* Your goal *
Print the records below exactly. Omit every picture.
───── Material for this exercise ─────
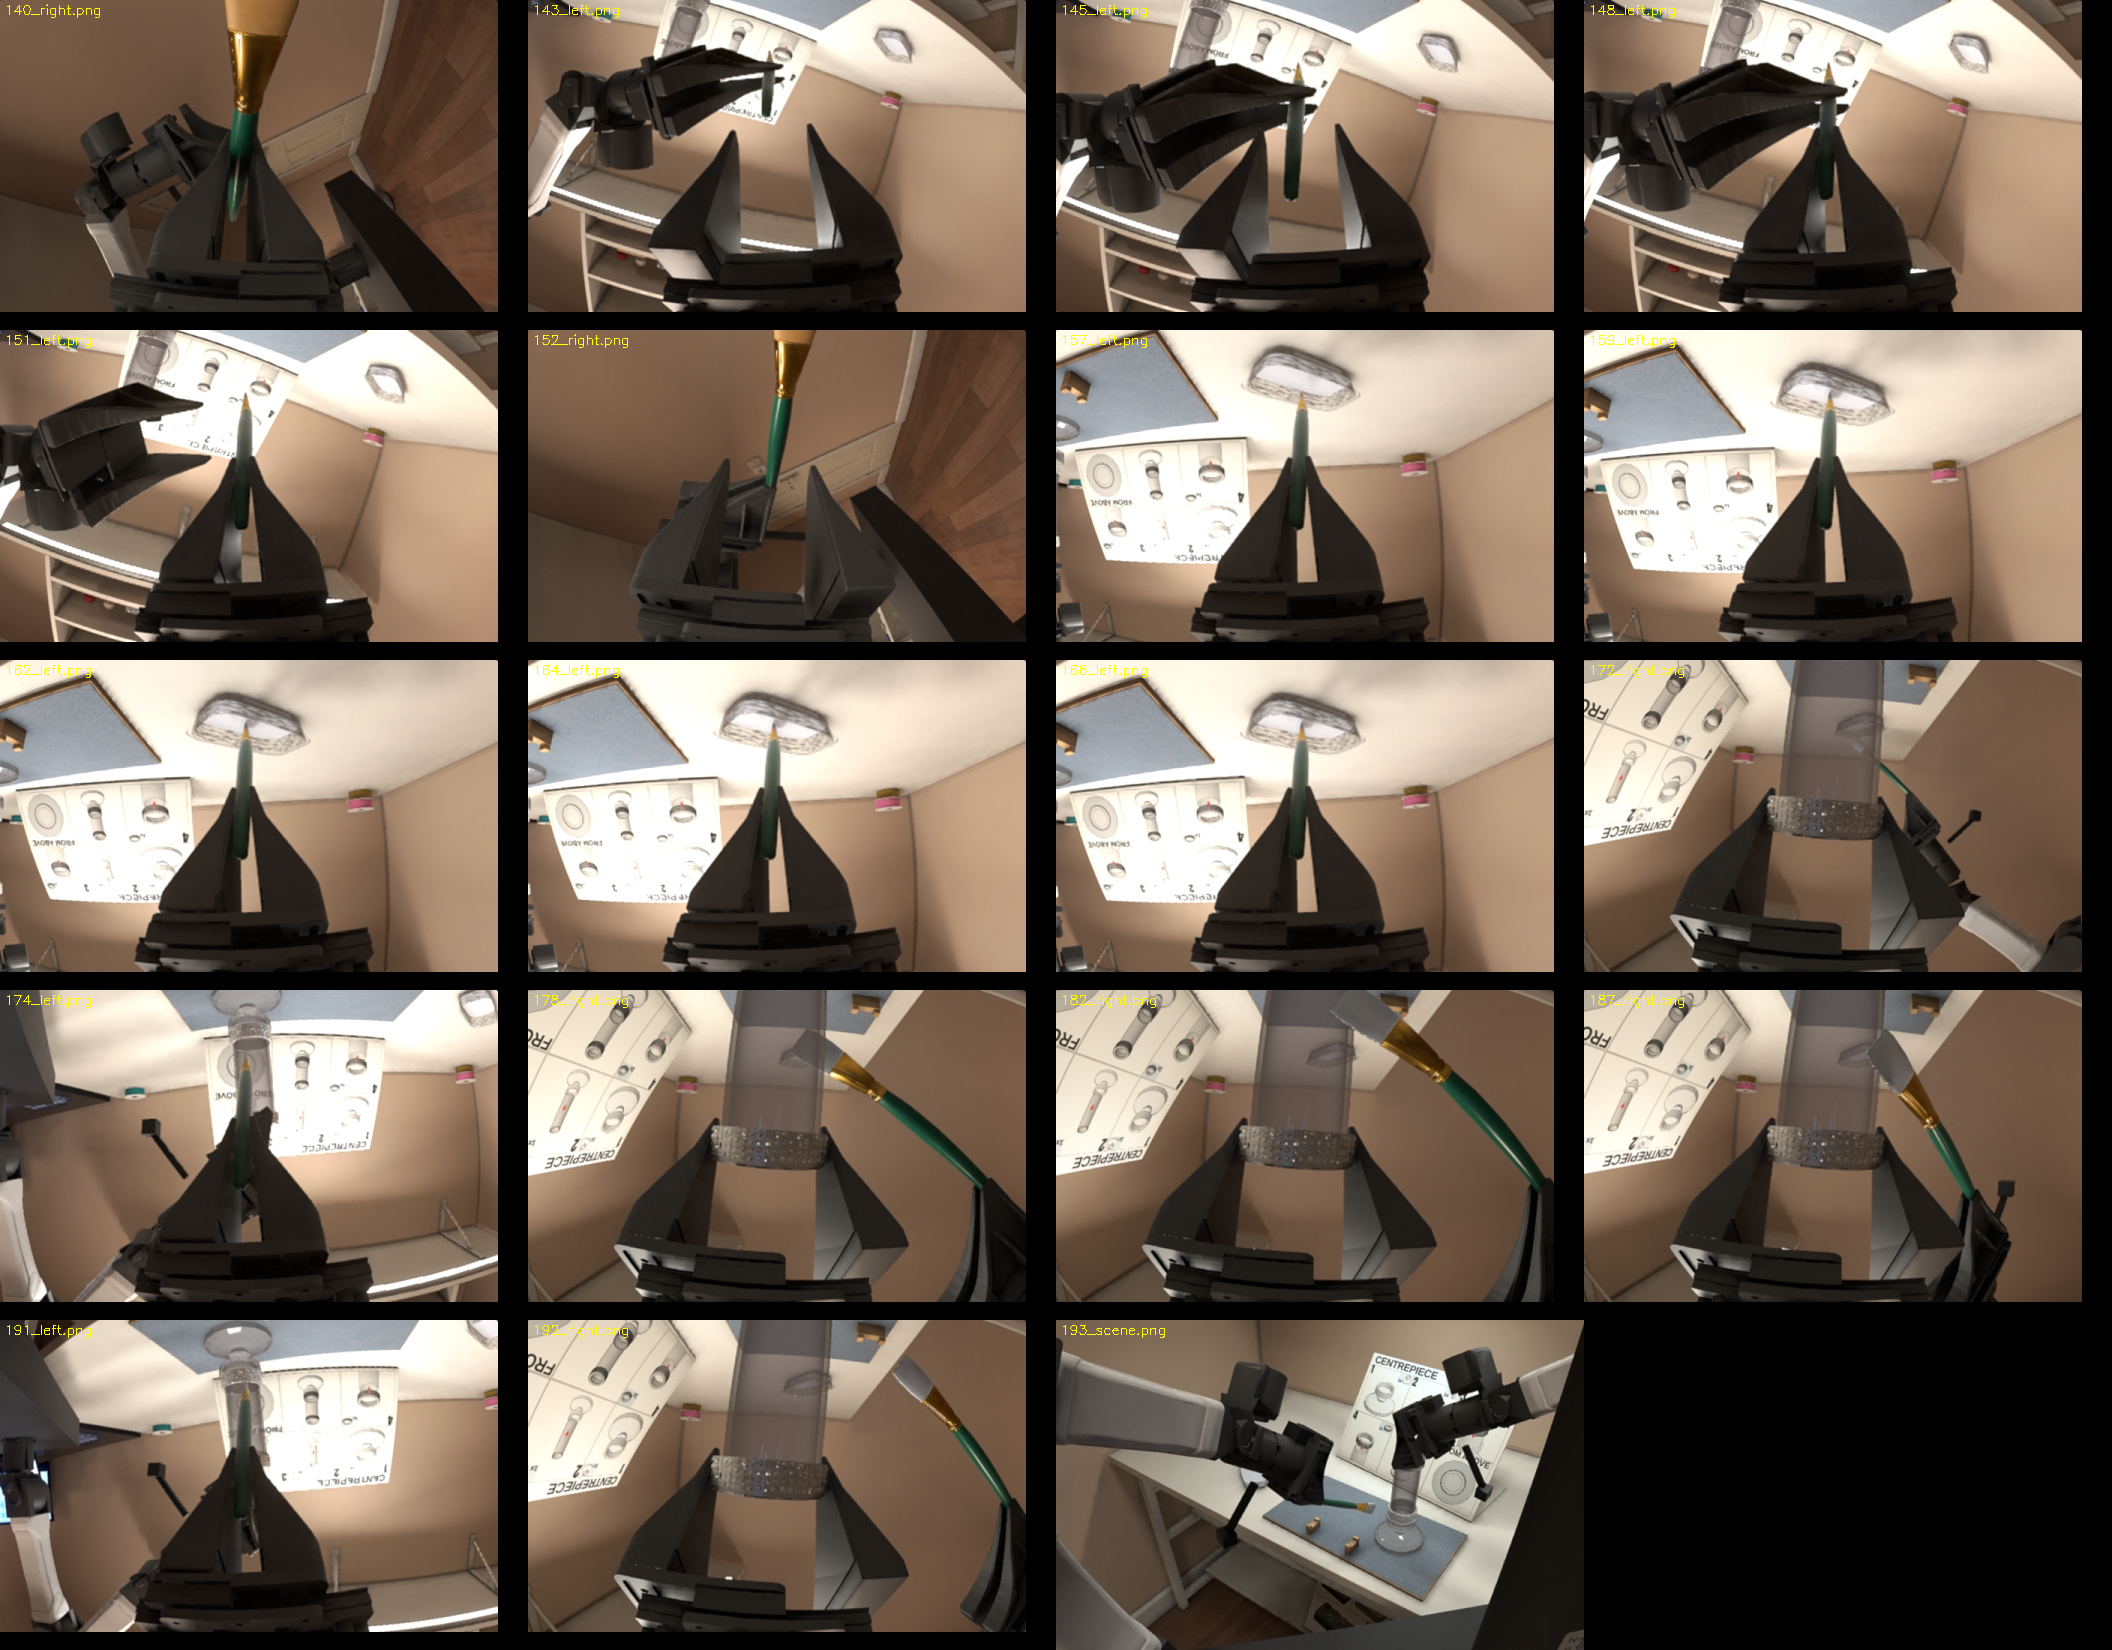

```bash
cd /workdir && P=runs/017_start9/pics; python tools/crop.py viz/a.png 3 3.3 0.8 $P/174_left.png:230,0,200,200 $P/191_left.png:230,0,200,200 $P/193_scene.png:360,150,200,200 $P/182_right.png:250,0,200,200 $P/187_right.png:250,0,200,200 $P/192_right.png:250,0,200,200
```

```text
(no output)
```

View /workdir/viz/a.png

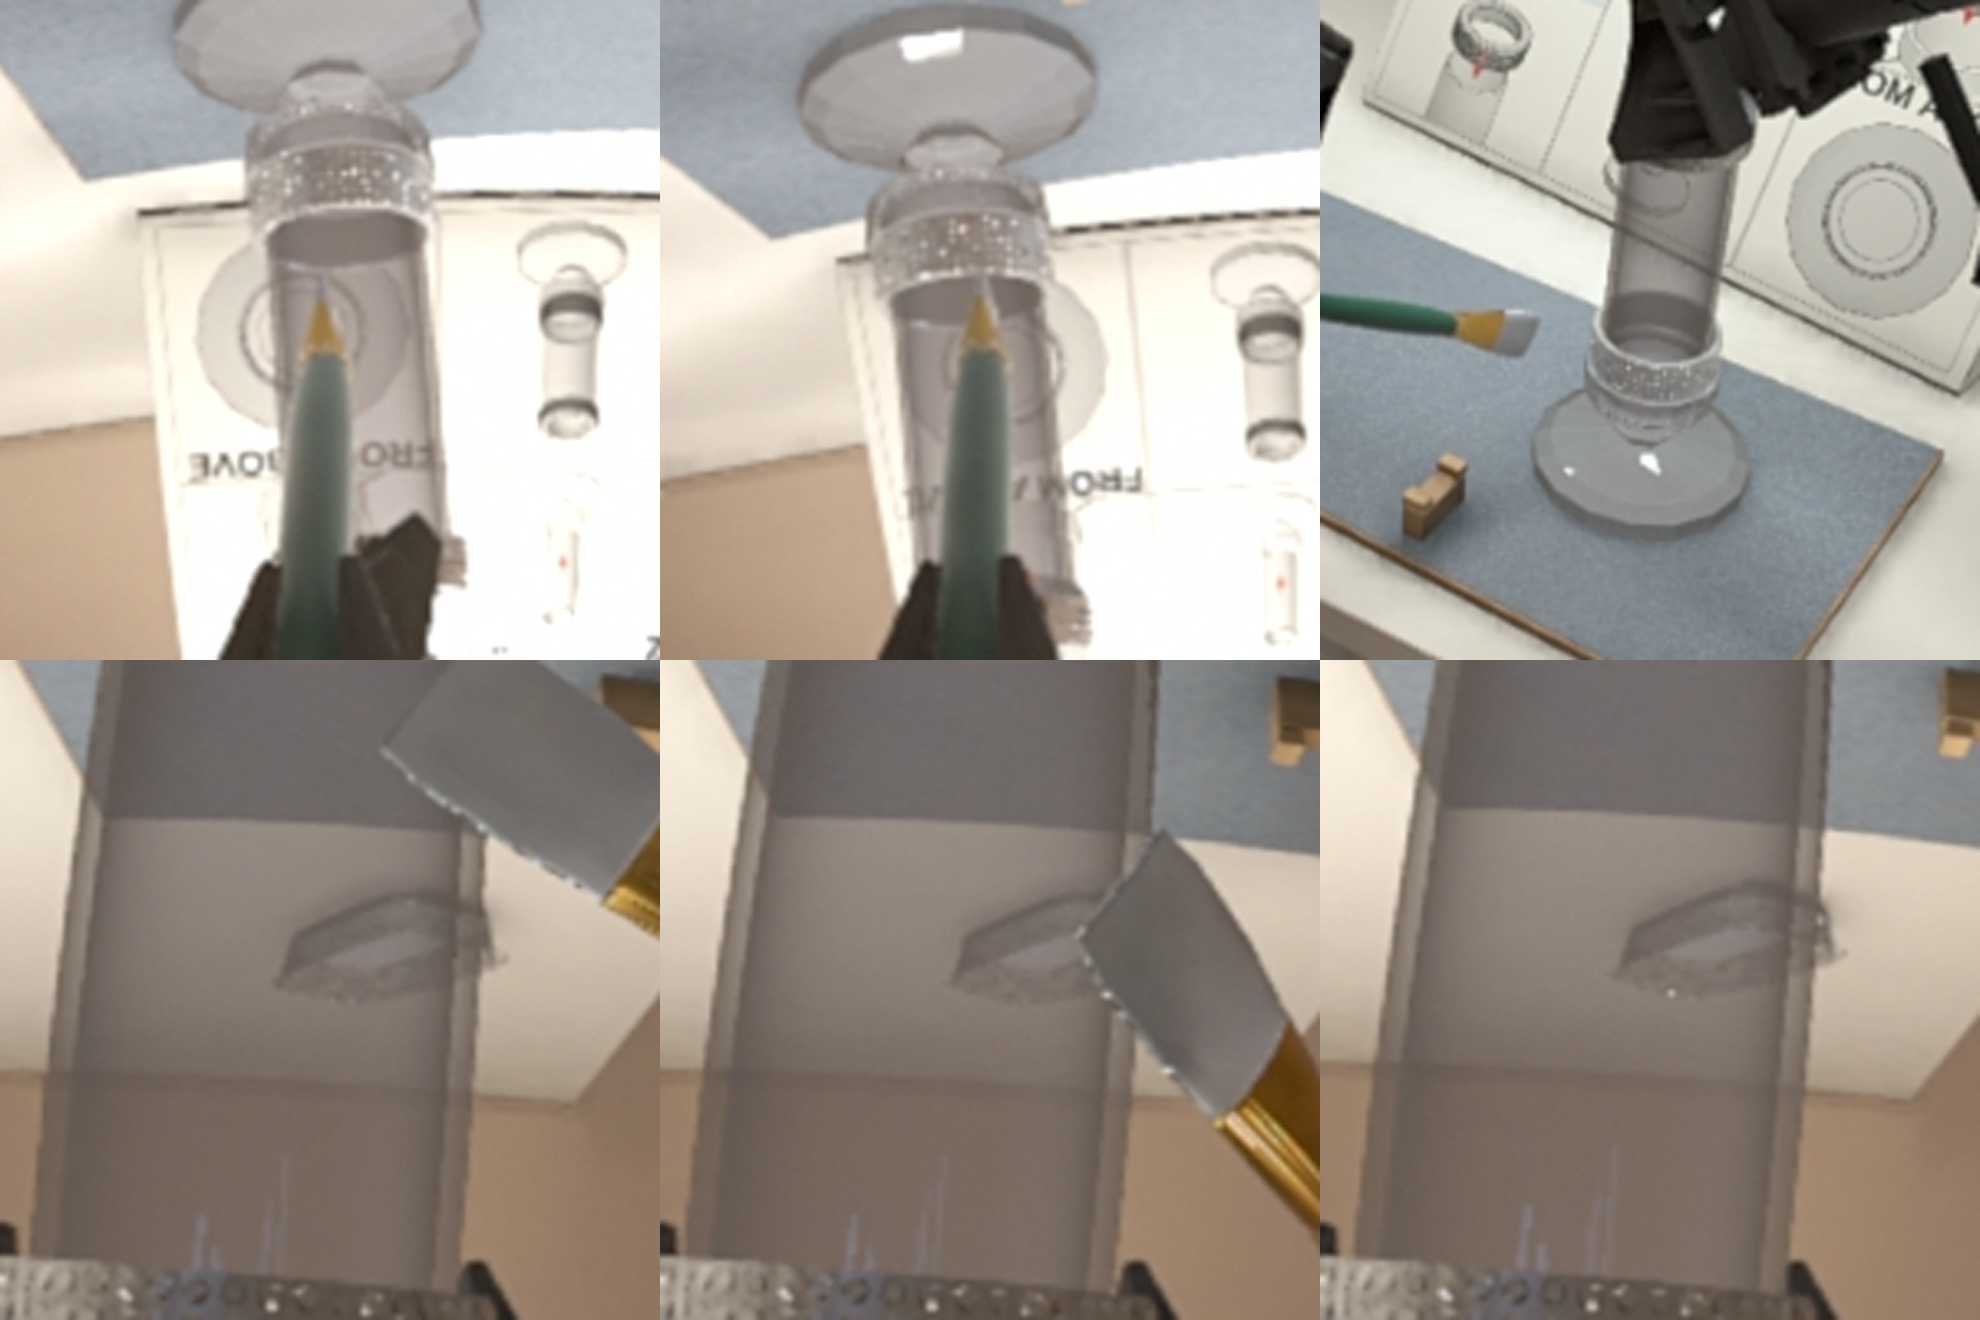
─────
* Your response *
```bash
cd /workdir && P=runs/017_start9/pics; python tools/crop.py viz/a.png 3 3.3 0.8 $P/174_left.png:230,0,200,200 $P/191_left.png:230,0,200,200 $P/193_scene.png:360,150,200,200 $P/182_right.png:250,0,200,200 $P/187_right.png:250,0,200,200 $P/192_right.png:250,0,200,200
```

```text
(no output)
```

View /workdir/viz/a.png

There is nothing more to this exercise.